Israel diharapkan Allah menjadi sebuah bangsa yang dapat menjadi berkat bagi bangsa-bangsa lain. Ibarat pohon, Israel disiapkan dan dipelihara Allah agar bangsa itu menjadi contoh dan naungan bangsa-bangsa lain. Namun, kenyataannya bangsa itu jatuh-bangun dan berulang kali mengecewakan Allah. Allah menghukum bangsa itu lewat perantaraan Nebukadnezar, raja Babel (597 SM). Yehezkiel merekam dengan baik, “Maka segala pohon di ladang akan mengetahui, bahwa Aku, TUHAN, merendahkan pohon yang tinggi dan meninggikan pohon yang rendah, membuat pohon yang tumbuh menjadi layu kering dan membuat pohon yang layu kering bertaruk kembali. Aku, TUHAN, yang mengatakannya dan akan membuatnya.”

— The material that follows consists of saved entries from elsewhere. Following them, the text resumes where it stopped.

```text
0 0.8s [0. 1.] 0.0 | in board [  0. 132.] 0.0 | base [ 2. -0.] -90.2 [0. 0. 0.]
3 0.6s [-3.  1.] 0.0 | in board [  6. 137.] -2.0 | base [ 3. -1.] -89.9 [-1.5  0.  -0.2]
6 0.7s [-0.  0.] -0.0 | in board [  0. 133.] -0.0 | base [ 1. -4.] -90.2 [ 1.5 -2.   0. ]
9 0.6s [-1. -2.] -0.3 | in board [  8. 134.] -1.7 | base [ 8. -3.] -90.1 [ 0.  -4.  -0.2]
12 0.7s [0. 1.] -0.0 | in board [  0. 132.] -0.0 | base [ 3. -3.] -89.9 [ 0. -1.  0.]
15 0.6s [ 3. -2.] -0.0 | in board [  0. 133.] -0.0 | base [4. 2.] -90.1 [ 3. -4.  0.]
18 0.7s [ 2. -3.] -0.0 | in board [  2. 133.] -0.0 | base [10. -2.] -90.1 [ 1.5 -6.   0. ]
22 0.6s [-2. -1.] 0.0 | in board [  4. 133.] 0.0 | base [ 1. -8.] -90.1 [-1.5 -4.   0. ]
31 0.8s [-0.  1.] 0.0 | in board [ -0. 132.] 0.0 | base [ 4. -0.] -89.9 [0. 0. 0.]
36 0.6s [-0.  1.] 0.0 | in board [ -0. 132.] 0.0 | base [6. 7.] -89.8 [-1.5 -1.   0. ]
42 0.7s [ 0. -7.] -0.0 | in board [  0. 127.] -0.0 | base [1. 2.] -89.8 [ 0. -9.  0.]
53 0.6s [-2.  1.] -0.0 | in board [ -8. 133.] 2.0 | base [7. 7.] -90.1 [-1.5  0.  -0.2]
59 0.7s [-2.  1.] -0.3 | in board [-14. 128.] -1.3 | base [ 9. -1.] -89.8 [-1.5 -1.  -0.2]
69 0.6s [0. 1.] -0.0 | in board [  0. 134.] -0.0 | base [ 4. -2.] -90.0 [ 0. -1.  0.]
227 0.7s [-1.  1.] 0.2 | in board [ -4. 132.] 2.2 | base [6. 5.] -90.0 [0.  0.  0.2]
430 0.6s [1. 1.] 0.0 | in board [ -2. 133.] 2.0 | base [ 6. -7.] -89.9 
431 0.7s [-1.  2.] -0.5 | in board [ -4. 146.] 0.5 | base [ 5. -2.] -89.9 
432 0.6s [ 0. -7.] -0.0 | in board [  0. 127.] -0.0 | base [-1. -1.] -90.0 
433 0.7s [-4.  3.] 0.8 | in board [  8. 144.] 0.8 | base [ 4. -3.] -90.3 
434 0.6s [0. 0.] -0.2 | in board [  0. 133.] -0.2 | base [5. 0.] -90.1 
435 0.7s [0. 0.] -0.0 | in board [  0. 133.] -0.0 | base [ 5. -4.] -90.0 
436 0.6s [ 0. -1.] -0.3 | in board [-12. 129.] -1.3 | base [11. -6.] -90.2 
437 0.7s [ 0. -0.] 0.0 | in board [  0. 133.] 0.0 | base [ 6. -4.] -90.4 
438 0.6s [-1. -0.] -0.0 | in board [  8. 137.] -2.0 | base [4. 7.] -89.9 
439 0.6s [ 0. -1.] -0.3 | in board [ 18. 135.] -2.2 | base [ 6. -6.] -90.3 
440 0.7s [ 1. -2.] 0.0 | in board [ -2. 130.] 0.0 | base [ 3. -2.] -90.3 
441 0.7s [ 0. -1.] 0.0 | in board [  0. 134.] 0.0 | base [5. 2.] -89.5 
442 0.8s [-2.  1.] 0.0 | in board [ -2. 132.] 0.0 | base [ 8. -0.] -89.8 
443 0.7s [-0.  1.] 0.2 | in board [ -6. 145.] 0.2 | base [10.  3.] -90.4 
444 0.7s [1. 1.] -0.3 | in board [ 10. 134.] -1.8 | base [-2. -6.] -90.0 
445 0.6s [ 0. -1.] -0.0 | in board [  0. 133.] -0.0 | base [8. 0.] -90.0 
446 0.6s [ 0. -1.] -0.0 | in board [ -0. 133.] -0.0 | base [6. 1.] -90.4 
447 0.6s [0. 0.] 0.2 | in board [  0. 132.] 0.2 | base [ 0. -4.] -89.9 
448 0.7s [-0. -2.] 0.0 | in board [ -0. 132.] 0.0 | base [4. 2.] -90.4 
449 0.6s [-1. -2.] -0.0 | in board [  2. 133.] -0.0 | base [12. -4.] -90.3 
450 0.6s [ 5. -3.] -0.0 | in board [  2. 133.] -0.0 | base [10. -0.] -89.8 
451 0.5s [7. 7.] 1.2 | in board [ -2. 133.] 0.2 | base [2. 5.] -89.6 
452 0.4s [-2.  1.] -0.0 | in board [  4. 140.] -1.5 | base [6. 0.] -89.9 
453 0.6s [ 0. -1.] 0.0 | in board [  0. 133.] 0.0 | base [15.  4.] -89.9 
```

Alkitab banyak mengingatkan kita, jika kita tidak mampu bahkan mengabaikan tugas panggilan yang Tuhan percayakan maka Tuhan pun akan mengalihkannya kepada orang lain. Ayat itu mengatakan bahwa dari pohon yang layu dan kering itu akan muncul taruk (tunas). Tunas (Ibr: netzer) merupakan akar kata yang sama dari Nazaret. Tidaklah kebetulan bahwa dari Nazaretlah akan muncul tunas. Tunas yang tumbuh dari batang kering Israel yang akan membawa damai sejahtera, keadilan, kebenaran, dan kebaikan serta keselamatan bagi umat manusia. Tempat bernaung yang teduh! Matius 2:23 mencatat orang Nazaret itu adalah Yesus. Yesuslah tunas Isai itu.

Apa yang dapat kita pelajari dari kisah kegagalan Israel ini? Pada setiap kita, Tuhan sudah mempercayakan sebuah benih. Benih berkualitas. Tentu Sang Pemberi benih itu berharap agar benih itu tumbuh dengan baik dan pada saatnya menghasilkan. Dalam diri kita ada benih-benih Kerajaan Allah, peliharalah dengan cermat dan pada waktunya menghasilkan panenan berkualitas yang melimpah.